It was wrenching to read about her experiences going through cancer as a child. Grealy was brutally honest about her family situation (sometimes strained relationships) and the flaws of her parents (who left her to deal with a lot of her treatment completely alone), but not overly dramatic about it. She was also brutally honest about her desires for love and attention, and about her immature reactions to things like her cancer treatments (she was excited to be sent to the hospital, even knowing that she'd be in a lot of pain, because she got to be treated like she was special). It definitely made me sad to imagine her going through these treatments by herself and dealing with that pain alone. She also talked about how her mother's admonishments of "don't cry" affected her ability to deal with pain and respond appropriately. Grealy did an MFA in poetry at the Iowa Writer's Workshop and it shows--there are some beautiful, well-written passages throughout where she notices small details and draws them out for you. I thought this was a very interesting memoir about her experiences, and I think I will be thinking about her message of appearance vs. identity for a while to come.

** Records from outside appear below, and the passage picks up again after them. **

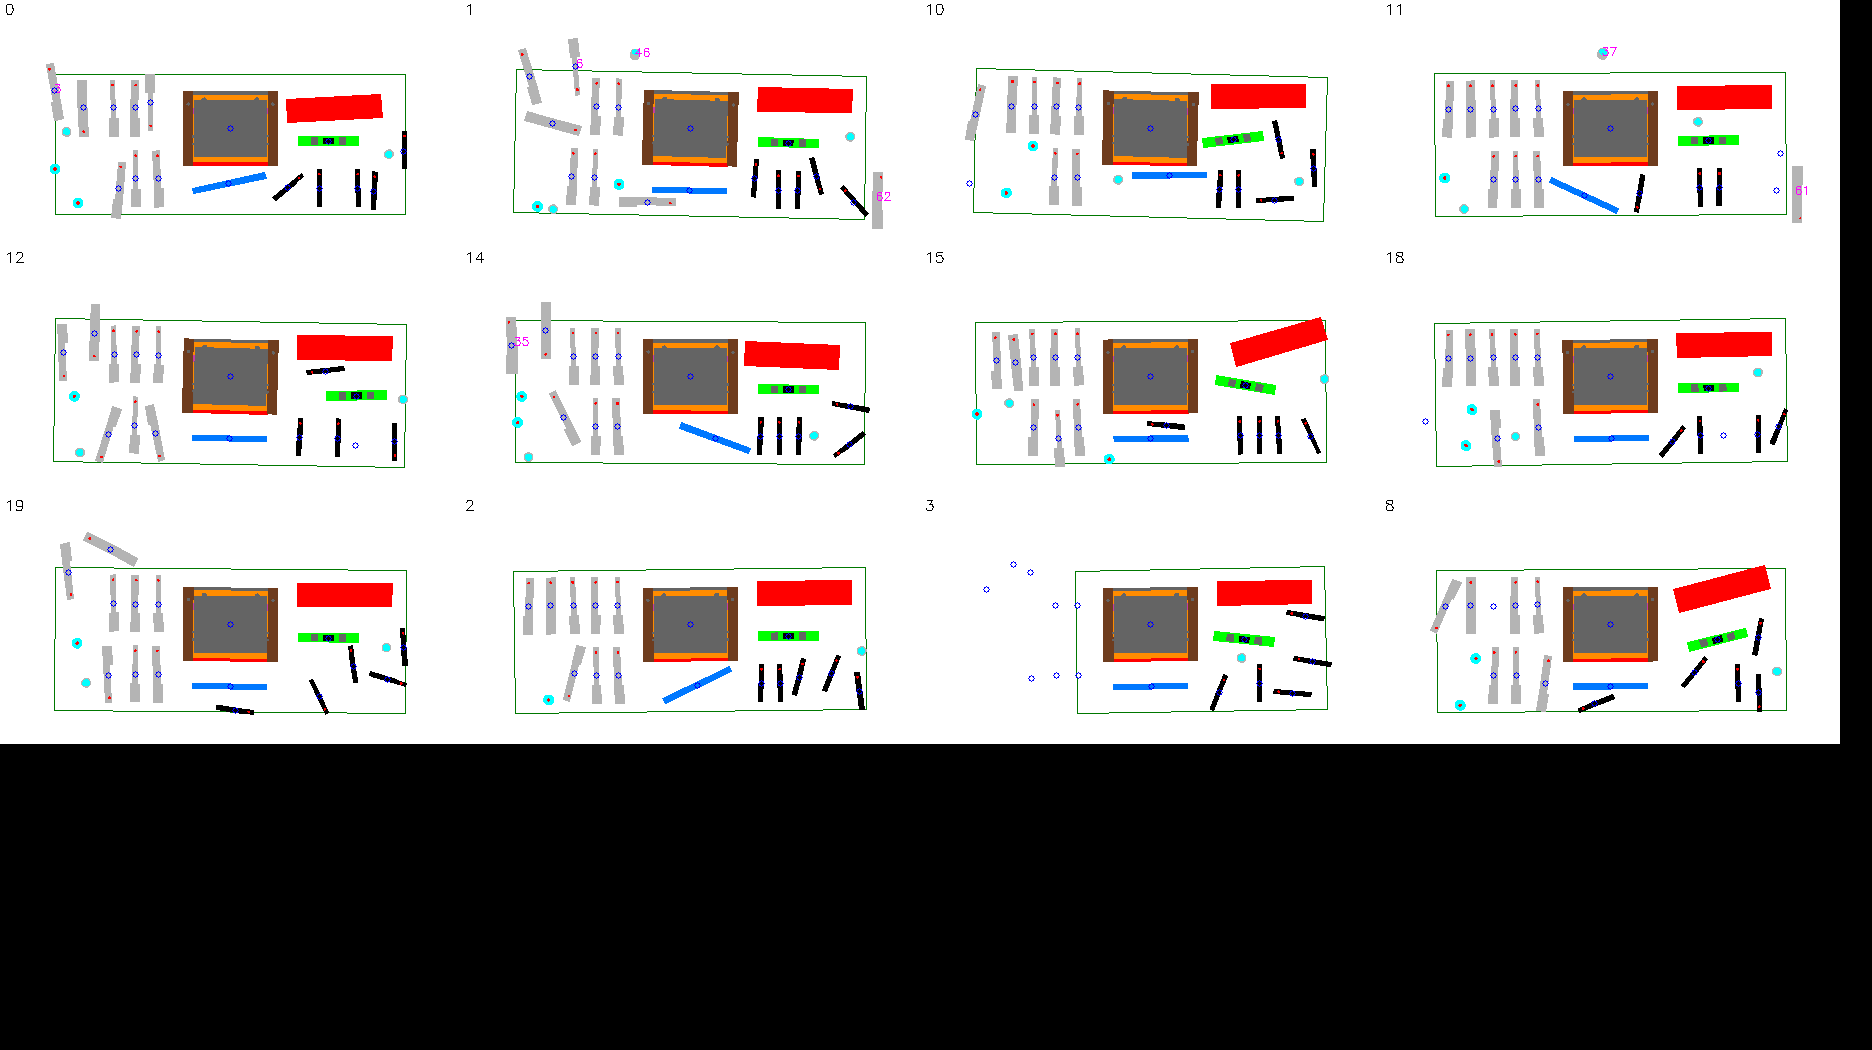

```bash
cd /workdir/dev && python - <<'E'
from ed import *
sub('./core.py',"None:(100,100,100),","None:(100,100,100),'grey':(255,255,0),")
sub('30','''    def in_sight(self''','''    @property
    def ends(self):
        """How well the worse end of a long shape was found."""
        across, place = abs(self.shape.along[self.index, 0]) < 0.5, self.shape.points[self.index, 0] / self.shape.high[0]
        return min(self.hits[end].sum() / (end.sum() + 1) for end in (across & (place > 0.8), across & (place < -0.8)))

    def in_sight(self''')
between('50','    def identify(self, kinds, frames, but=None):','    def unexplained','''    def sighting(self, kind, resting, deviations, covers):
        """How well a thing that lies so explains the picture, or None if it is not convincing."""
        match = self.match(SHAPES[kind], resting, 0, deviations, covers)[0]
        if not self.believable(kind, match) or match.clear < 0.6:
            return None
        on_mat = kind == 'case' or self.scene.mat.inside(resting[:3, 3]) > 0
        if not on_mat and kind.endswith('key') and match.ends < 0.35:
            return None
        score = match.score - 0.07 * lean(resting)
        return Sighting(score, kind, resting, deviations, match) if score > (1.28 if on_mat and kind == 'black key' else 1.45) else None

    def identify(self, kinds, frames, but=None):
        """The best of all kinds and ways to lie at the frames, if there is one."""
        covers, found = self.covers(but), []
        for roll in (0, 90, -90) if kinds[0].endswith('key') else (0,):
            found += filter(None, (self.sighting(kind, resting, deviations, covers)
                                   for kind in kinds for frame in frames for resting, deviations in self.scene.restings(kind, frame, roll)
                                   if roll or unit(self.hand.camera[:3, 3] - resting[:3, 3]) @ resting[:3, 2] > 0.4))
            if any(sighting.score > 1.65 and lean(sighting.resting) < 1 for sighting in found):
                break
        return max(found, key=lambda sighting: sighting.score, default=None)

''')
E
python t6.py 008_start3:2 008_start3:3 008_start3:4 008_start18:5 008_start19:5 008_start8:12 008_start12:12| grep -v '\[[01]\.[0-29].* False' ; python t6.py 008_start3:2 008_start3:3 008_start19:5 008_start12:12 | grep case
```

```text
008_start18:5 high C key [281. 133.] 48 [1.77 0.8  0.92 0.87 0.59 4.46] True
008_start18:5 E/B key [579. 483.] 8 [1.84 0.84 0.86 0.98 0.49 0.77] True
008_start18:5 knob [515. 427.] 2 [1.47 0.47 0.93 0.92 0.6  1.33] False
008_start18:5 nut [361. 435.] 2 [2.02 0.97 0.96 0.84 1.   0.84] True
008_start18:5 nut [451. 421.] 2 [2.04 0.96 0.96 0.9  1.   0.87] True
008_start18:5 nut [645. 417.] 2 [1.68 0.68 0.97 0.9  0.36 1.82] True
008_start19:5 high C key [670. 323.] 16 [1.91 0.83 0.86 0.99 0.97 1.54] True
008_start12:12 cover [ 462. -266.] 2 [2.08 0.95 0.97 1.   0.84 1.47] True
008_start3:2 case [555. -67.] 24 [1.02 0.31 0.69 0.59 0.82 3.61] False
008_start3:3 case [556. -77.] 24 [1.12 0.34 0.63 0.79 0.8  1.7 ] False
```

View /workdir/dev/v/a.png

Tuesday, February 14, 2017

Book #12: Wait Till Next Year by Doris Kearns Goodwin

Doris Kearns Goodwin wrote one of the best books I've ever read: Team of Rivals about Abraham Lincoln. SO SO GOOD. After I read that, I wanted to read everything else she'd written, so I put this one on my to-read list on Goodreads. I finally got around to it four months ago and then promptly lost it in the car, and found it again last week. This isn't a history or biography like the other books I've read by her--it's a memoir about her time growing up outside of New York City in the 40s and 50s, and particularly about her personal love of the Dodgers baseball team and their annual attempts to win the World Series. She talked about her family and relationships, how she learned to keep score of baseball games with her dad, how they would sit and listen to games over the radio and eventually watch them on TV, how their neighborhood was like one big extended family where all the kids ran in and out of each other's houses constantly. She writes about it being so idyllic, living the suburban life of the 1950s--it reminded me a little bit of Bill Bryson's The Life and Times of the Thunderbolt Kid and his experiences growing up at the same time somewhere in the midwest. It was well-written and moderately absorbing, but honestly, it may have been more interesting if I were a baseball fan (since it is mostly a baseball memoir--she writes about each season of the 50s for the Dodgers with great detail). I also thought after she spent so much time writing and explaining about how much she loves the Dodgers, it felt a little anticlimactic for how little she wrote about them leaving to go to Los Angeles just a few years later. She obviously was sad about it, but she didn't seem to spend all that much energy on it. The last chapter kind of petered out as she wrote about her childhood ending and her mother dying. Overall, it was well-written, but not sure I will ever feel the need to read it again.

Monday, February 13, 2017

Book #11: Hand to Mouth: Living in Bootstrap America by Linda Tirado

This book sounded more promising and interesting than it really was. Tirado writes about what it's like being poor in America, and explains some of her experiences working low-paying jobs and living paycheck to paycheck, and not being able to make ends meet. She writes about the problems with not being able to afford healthcare (either preventative or maintenance, only in emergencies would they go to a doctor or hospital), like how she is losing all her teeth because of a car accident she was in and she couldn't afford to get it taken care of at the time. She writes about the lack of respect you get working in the service industry and how obnoxious it is. She writes about the logistical struggles of working multiple jobs and having those schedules overlap and trying to make enough to bring home money to pay for rent, etc. Everything she writes about rings true and yes, sounds horrible. I am well aware of how privileged I am--even more so after reading her book. I can't honestly imagine losing a car because it got towed and I couldn't afford to pay a couple hundred dollars to get it out. I think that is the main benefit/positive aspect of this book--how it raises awareness of privilege in the audience of wealthier Americans. However, she is so bitter and angry about it as she writes that it's hard to see who her audience is. She's obviously writing FOR richer Americans, but she spends all her time making fun of them and cussing at them and telling them sarcastically not to expect good service. I thought she was refreshingly honest about her bad decisions that brought her to poverty, but she also obviously had bad luck (like a flood in their apartment that eventually got them evicted, etc.). While she said many times "This is just me, I'm not speaking for everyone," the way she talked made it seem like she WAS trying to talk for all poor people and say that most of them feel the way she does and struggle the same way.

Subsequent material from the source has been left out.